Name

    OES_draw_texture

Name Strings

    GL_OES_draw_texture

Contact

    Tom Olson (t-olson 'at' ti.com)

Notice

    Copyright (c) 2004-2013 The Khronos Group Inc. Copyright terms at
        http://www.khronos.org/registry/speccopyright.html

Status

    Ratified by the Khronos BOP, Aug 5, 2004.

Version

    Last Modified Date: 21 July 2004
    Author Revision 0.96

Number

    OpenGL ES Extension #7

Dependencies

    OES_fixed_point is required.
    EXT_fog_coord affects the definition of this extension.
    This extension is written against the OpenGL 1.3 and
    OpenGL ES 1.0 Specifications.

Overview

    This extension defines a mechanism for writing pixel
    rectangles from one or more textures to a rectangular
    region of the screen.  This capability is useful for
    fast rendering of background paintings, bitmapped font
    glyphs, and 2D framing elements in games.  This
    extension is primarily intended for use with OpenGL ES.

    The extension relies on a new piece of texture state
    called the texture crop rectangle, which defines a
    rectangular subregion of a texture object.  These
    subregions are used as sources of pixels for the texture
    drawing function.

    Applications use this extension by configuring the
    texture crop rectangle for one or more textures via
    ActiveTexture() and TexParameteriv() with pname equal to
    TEXTURE_CROP_RECT_OES.  They then request a drawing
    operation using DrawTex{sifx}[v]OES().  The effect of
    the latter function is to generate a screen-aligned
    target rectangle, with texture coordinates chosen to map
    the texture crop rectangle(s) linearly to fragments in
    the target rectangle.  The fragments are then processed
    in accordance with the fragment pipeline state.

IP Status

    No known IP issues.

Issues

    (1) Should we pass a texture name to the draw function,
        or use the currently bound texture?

        RESOLVED. Use the textures bound to currently
        enabled texture units.  This makes it easy for
        drivers to implement DrawTex*() using existing
        texture hardware.  If we didn't do this, they would
        have to save and restore the state of the texture
        unit(s).

    (2) Doesn't DrawPixels make this extension unnecessary?

        RESOLVED.  No.  DrawPixels is hard to support 
        efficiently in hardware because the source pixels
        are in application memory.  Also, the pixel setup
        pipeline (PixelTransfer, PixelMap etc.) is redundant
        for the intended applications.  Also, PixelZoom 
        looks ugly when the zoom factors are large, and there
        is no way to control filtering.  Using textures and
        texture units solves all of these problems.

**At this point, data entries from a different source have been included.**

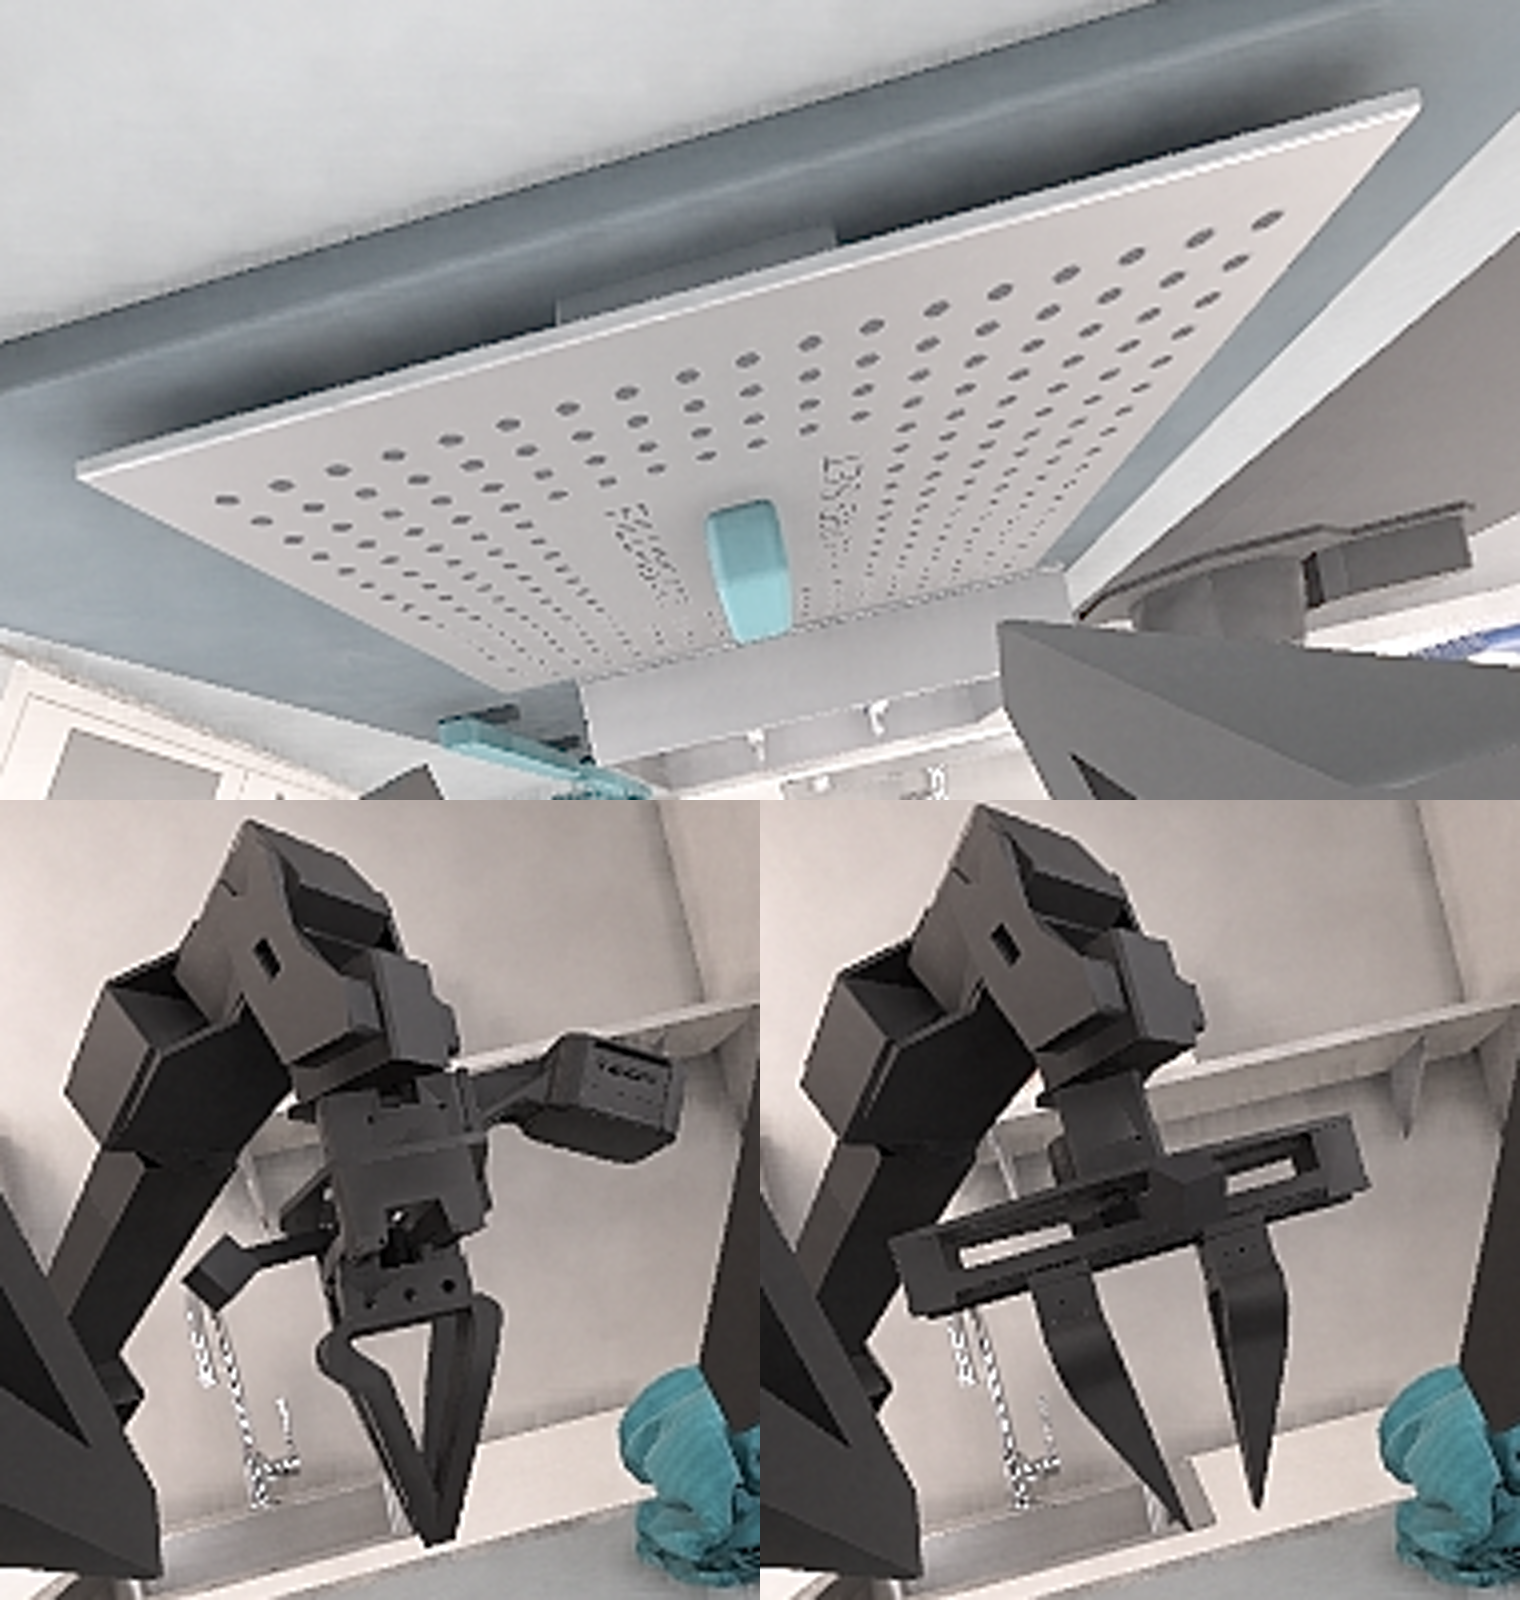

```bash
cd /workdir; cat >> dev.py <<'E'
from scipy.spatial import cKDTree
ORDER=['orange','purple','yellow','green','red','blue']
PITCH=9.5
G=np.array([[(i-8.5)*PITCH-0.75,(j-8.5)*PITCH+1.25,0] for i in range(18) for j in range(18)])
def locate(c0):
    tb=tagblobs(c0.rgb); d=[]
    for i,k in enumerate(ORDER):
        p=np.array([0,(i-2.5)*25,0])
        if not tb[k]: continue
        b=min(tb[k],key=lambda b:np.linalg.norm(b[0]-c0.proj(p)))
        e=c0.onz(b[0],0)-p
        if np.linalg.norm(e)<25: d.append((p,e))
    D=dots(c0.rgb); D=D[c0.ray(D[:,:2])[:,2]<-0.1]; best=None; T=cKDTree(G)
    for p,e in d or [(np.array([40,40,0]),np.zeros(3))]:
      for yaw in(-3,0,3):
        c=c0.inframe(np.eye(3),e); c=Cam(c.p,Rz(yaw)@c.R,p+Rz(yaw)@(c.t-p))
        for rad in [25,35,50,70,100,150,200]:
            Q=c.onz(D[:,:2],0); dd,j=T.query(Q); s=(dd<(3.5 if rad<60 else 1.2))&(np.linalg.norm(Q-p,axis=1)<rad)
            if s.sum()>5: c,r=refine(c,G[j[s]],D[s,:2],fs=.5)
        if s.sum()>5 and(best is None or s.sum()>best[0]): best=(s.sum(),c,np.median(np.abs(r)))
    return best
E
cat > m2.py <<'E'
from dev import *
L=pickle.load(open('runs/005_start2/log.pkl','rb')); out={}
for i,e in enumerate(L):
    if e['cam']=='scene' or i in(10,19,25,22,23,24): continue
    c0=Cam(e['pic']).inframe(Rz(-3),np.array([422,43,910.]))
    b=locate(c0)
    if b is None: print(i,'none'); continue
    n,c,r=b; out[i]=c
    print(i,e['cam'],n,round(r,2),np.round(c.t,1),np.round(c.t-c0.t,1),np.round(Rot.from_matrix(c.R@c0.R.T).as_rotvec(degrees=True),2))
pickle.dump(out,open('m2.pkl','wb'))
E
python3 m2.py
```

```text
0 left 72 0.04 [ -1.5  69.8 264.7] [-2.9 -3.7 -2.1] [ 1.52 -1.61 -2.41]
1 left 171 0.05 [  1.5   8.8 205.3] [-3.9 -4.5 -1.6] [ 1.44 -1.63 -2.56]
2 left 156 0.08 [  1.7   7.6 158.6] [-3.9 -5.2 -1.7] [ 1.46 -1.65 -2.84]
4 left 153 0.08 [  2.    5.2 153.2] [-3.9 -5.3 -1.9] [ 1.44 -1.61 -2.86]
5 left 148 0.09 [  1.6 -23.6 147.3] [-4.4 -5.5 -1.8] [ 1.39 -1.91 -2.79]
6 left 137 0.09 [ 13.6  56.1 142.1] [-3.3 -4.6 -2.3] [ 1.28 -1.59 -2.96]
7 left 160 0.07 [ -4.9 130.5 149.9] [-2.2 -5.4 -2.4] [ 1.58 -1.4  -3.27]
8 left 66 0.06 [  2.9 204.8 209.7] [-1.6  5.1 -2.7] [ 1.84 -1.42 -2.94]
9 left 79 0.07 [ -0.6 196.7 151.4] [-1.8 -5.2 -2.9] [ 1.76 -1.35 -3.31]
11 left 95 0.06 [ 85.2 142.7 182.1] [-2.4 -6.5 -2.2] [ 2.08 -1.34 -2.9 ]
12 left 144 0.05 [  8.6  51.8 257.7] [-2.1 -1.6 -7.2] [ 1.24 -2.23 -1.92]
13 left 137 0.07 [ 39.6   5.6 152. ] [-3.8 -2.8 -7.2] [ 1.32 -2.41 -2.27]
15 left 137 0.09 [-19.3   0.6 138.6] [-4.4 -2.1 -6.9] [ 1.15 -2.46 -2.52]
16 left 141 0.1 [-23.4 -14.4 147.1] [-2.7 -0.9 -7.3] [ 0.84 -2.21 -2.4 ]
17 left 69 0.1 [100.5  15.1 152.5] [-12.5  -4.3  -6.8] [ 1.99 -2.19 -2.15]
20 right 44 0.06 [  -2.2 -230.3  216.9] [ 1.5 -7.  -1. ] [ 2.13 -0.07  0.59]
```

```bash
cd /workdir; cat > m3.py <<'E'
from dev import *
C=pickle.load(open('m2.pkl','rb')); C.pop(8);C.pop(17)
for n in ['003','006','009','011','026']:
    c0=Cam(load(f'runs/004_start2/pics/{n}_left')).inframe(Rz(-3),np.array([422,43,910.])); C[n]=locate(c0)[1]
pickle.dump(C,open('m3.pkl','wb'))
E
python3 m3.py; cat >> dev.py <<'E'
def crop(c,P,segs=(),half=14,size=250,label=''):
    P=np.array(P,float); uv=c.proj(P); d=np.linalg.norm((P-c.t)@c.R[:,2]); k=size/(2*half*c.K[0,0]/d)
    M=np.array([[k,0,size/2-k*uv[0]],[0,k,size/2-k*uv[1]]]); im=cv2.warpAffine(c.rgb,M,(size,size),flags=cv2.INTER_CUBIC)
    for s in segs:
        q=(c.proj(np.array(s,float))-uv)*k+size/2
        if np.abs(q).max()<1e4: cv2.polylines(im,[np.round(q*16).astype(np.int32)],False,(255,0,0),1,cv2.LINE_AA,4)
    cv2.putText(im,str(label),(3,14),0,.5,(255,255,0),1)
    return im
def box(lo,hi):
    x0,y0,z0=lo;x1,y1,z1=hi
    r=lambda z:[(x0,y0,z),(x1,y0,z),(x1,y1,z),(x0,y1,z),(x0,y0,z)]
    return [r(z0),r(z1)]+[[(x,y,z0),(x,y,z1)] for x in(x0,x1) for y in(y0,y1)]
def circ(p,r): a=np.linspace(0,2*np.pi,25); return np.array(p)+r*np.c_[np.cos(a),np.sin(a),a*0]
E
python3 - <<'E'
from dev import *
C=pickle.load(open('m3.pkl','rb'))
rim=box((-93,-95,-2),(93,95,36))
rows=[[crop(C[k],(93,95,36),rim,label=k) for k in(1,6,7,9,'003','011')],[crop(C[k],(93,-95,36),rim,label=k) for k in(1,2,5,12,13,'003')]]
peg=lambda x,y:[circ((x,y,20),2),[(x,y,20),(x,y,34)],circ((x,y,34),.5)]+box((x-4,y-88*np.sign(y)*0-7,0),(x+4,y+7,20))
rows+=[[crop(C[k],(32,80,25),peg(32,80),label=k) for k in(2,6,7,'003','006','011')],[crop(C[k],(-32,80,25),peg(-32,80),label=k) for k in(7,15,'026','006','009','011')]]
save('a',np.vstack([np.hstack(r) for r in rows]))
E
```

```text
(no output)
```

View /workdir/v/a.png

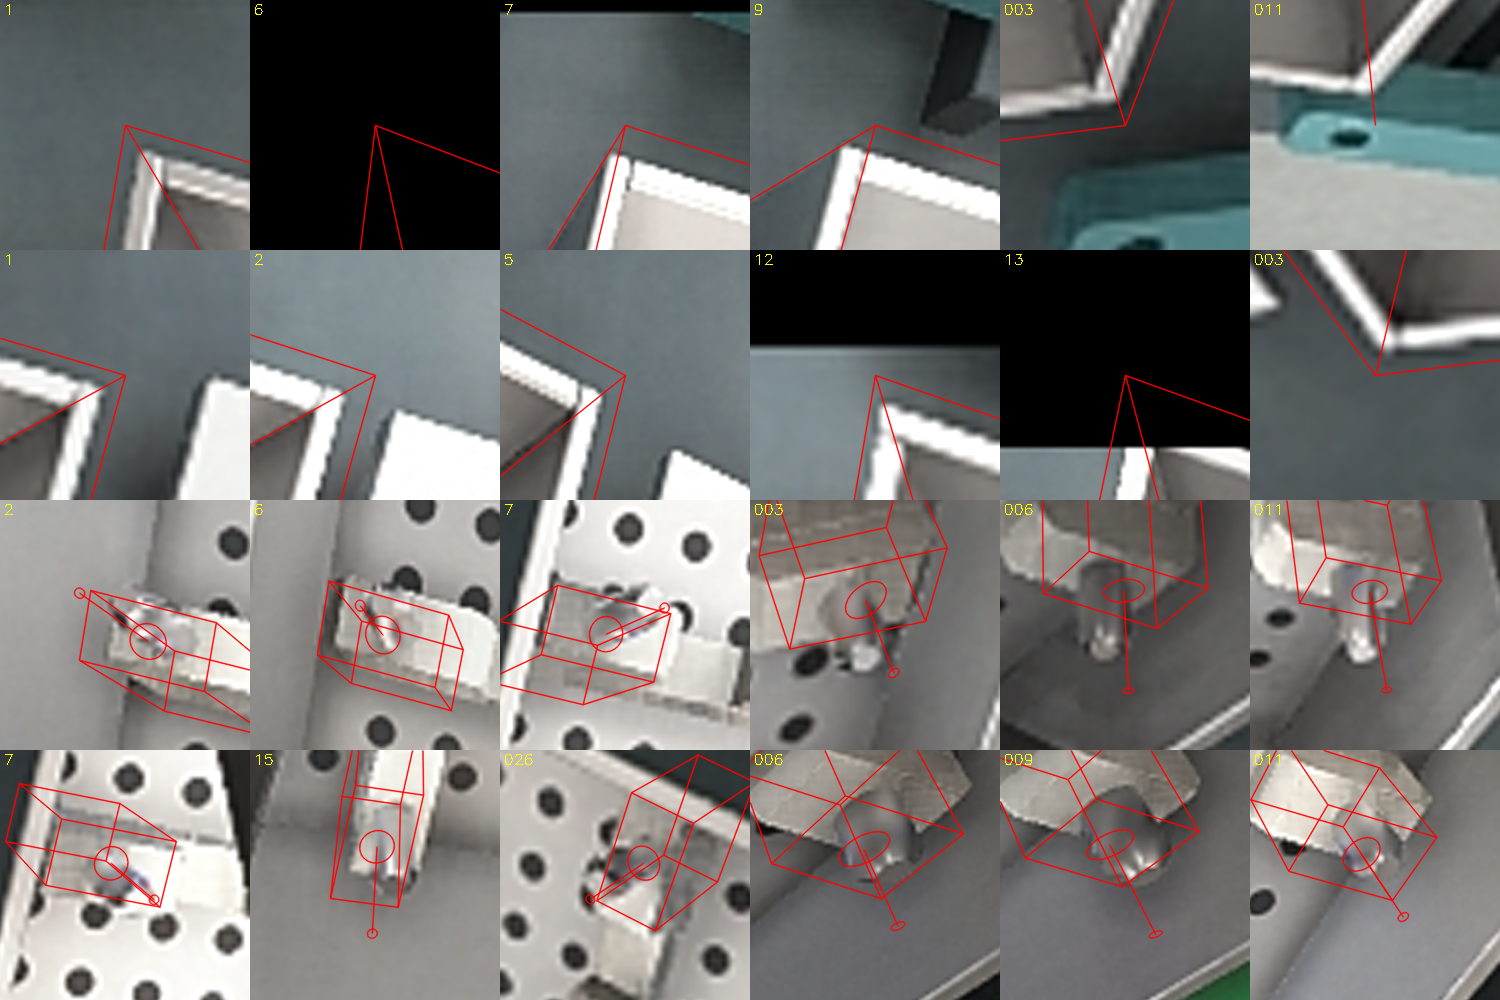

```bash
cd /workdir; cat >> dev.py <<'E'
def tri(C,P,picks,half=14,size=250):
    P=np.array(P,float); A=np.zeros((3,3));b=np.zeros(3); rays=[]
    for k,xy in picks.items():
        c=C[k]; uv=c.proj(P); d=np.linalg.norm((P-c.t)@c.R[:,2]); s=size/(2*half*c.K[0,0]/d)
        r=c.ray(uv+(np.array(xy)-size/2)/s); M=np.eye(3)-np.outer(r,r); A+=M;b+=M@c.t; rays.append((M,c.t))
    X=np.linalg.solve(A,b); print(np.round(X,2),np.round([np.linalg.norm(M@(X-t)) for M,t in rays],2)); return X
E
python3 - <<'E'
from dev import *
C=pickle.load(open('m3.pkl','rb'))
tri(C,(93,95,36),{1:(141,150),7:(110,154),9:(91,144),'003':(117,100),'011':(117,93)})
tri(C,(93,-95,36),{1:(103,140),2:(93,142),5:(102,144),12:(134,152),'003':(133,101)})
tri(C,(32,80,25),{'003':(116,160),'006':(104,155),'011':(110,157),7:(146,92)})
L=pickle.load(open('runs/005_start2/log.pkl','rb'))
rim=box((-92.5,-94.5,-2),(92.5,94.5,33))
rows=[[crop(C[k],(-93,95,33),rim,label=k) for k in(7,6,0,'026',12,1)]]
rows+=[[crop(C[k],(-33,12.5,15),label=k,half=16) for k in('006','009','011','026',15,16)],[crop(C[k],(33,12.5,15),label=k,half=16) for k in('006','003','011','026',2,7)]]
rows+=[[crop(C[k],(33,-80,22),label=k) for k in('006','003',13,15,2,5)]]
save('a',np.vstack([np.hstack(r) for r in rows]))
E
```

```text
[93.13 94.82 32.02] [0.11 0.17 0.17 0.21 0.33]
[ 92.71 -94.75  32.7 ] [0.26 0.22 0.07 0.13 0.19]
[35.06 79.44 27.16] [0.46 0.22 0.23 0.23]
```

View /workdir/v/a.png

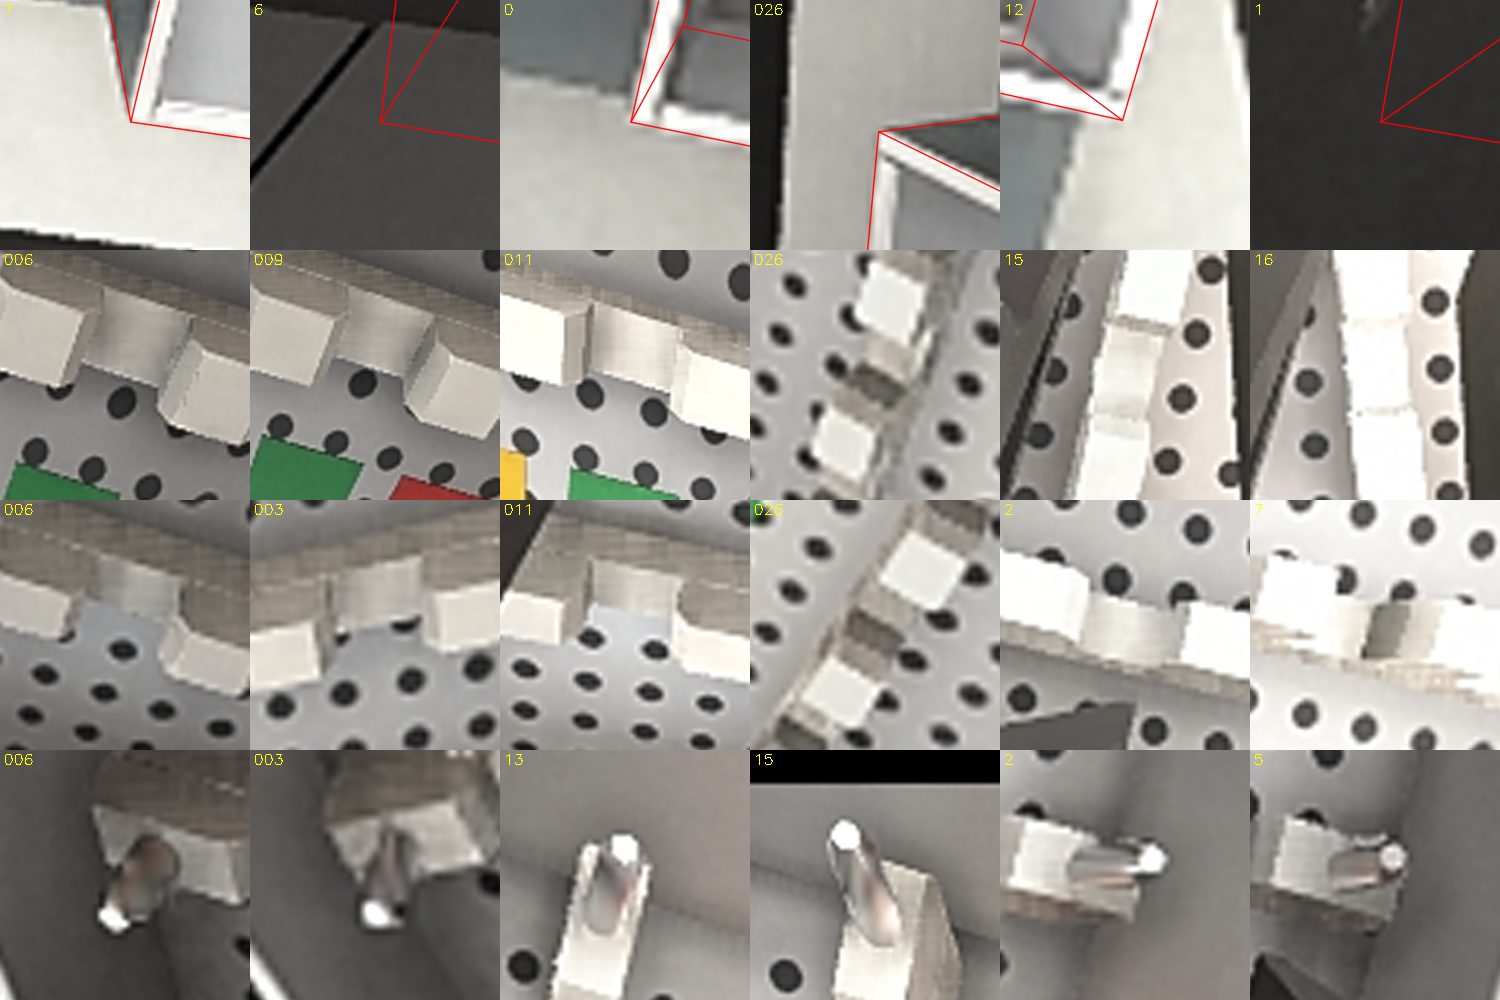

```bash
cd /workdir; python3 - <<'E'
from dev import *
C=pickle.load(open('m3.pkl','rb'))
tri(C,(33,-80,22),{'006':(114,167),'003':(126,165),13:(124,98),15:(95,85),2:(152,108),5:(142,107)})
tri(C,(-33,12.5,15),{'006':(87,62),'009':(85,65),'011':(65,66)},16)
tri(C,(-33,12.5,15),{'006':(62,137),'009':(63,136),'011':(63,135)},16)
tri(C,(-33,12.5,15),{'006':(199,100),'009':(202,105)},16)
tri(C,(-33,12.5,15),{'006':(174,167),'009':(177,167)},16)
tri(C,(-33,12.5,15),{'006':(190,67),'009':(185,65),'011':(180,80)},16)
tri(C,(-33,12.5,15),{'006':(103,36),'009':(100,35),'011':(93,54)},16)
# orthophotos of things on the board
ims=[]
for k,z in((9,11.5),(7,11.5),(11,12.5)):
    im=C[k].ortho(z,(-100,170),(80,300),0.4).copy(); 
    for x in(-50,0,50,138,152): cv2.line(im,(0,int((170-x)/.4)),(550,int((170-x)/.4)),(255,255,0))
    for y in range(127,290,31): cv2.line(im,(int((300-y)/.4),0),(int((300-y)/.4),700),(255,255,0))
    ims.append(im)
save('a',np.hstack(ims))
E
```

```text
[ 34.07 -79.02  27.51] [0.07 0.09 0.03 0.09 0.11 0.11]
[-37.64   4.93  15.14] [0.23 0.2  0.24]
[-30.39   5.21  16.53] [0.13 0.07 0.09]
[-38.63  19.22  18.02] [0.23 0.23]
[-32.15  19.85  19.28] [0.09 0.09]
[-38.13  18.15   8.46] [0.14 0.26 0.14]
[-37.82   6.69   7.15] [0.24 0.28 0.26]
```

    (3) Doesn't ARB_point_sprite make this extension unnecessary?

        RESOLVED. No.  Key differences include:
        * ARB_point_sprite uses the entire source texture to
          paint a point, i.e. its texture coordinates range
          from 0.0 to 1.0.  This extension allows a
          subregion of a texture to be used as the source.
        * ARB_point_sprite sprites are limited by the
          maximum point size, which may be small.  This
          extension is limited only by the maximum supported
          texture size and the screen size.
        * ARB_point_sprite sprites are square.  This
          extension supports general rectangles as sprite
          shapes.
        * ARB_point_sprite sprites are clipped as points, so
          if the center of a sprite falls outside the
          frustrum, nothing is drawn.  This extension draws
          any portion of a sprite that lies within the
          viewing frustrum.  (There is a well-known
          work-around for this, but it's ugly.)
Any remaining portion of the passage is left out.